Well, that all changed now! DD1 is getting her molars and just seems overall "off", so she's been much clingier and crankier lately, and DD2 is either going through a growth spurt, getting teeth or something else and she's been much more fussy. She's having a really hard time staying alseep at all and very unhappy in any carrier.

I try to do stuff outside or out of the house, for DD1 to get some activity, but DD2 is cranky and it's been really hard. I'm also starting to potty train DD1 but finding no time to actually do it.

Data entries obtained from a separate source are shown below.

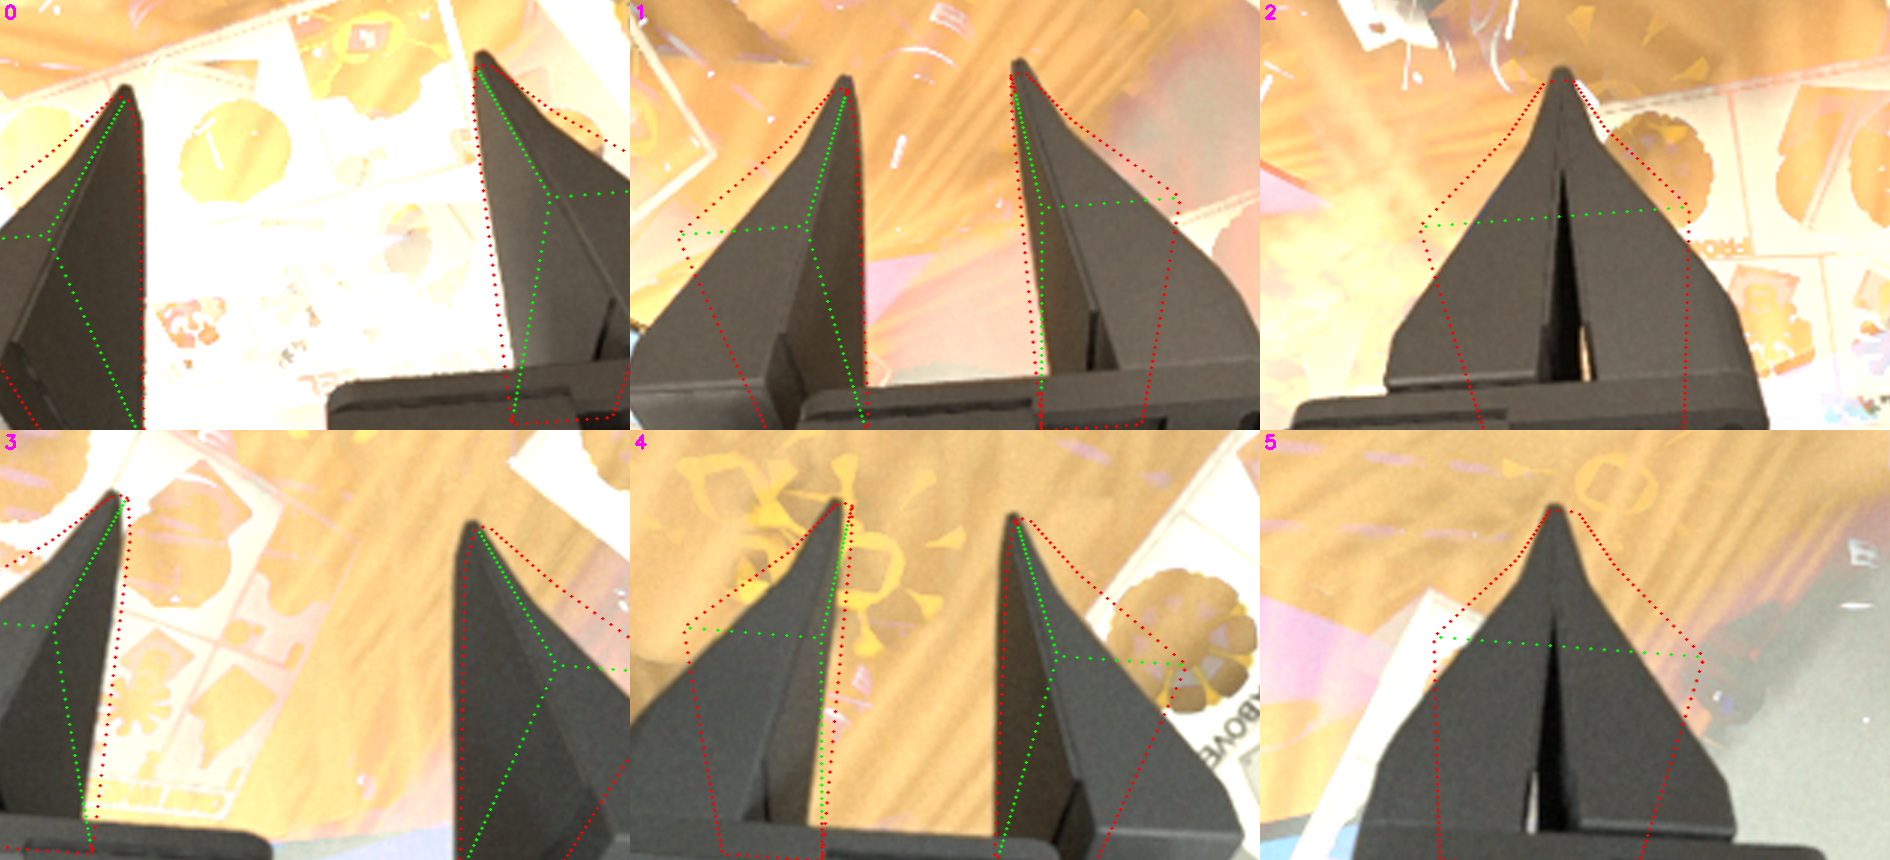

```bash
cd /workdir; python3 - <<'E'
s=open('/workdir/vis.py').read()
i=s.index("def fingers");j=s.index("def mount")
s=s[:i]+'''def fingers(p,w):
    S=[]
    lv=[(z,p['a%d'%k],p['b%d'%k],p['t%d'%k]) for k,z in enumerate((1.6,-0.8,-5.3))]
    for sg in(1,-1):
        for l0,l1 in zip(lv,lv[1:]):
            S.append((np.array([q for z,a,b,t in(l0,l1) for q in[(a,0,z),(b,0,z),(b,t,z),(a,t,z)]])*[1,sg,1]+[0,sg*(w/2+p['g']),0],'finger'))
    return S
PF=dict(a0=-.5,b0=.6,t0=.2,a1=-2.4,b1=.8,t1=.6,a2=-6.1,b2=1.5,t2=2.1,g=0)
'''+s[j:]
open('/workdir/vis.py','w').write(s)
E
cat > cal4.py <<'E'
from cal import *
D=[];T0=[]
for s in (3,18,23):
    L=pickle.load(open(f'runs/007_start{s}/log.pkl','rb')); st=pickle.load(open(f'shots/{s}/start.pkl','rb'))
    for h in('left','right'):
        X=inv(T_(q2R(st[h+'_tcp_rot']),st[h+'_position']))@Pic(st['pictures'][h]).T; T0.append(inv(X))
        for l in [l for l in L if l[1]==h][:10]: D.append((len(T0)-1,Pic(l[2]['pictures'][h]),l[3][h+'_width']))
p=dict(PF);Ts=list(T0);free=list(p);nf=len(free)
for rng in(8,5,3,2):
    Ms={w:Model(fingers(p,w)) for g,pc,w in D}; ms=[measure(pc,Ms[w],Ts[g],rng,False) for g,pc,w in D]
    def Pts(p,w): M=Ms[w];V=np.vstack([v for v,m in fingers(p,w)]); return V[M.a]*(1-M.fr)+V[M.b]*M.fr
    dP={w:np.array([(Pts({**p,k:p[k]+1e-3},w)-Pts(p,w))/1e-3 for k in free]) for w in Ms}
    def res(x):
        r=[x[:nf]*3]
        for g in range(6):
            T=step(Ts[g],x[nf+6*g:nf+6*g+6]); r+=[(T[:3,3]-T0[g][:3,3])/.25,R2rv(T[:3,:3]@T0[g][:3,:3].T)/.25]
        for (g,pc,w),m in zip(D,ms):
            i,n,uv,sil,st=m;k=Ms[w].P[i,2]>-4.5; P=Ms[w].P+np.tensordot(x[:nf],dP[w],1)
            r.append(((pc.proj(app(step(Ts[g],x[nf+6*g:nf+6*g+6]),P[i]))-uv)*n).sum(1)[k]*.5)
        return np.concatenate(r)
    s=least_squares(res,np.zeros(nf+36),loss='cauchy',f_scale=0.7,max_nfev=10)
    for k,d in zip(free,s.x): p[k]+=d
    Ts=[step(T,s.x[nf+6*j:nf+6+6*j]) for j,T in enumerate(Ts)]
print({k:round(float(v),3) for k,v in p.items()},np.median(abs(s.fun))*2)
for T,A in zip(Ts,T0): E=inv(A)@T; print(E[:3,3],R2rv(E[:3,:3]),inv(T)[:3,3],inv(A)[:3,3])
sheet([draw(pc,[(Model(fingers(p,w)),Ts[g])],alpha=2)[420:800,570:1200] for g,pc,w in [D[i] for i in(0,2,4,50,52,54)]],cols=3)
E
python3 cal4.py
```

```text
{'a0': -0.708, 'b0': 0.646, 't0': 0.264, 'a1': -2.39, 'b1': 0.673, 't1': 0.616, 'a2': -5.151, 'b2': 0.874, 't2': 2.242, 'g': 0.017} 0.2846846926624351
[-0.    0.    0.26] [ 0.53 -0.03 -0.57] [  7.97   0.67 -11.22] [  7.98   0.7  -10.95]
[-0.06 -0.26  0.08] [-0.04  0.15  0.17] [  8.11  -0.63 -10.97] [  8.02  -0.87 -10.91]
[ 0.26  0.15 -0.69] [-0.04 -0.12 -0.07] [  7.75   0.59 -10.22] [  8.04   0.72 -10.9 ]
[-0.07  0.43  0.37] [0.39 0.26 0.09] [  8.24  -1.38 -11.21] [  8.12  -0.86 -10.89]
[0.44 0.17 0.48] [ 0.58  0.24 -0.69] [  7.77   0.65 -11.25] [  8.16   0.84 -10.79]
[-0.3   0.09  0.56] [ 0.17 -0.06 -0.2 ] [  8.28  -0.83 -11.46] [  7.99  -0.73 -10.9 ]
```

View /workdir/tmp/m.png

I find myself resentful of both kids for taking time away that I should helping the other one. I feel like I'm constantly yelling at DD1 and DD2 is always being put down while I do stuff for her. I just feel drained, exhausted, and sometimes just frustrated with the whole situation. I know it will get better and everyday I say that it's going to be a better day and that I'm going to stay calm and loving, but it never ends up that way, then I always feel so bad. I feel like I'm just barely surviving and not at all enjoying my girls. I'm sure they feel this too and that makes me so sad.

Anyway, I guess I just need to vent to other mom's because my husband doesn't get it since he's not here all day. Any words of advise would be greatly appreciated!!!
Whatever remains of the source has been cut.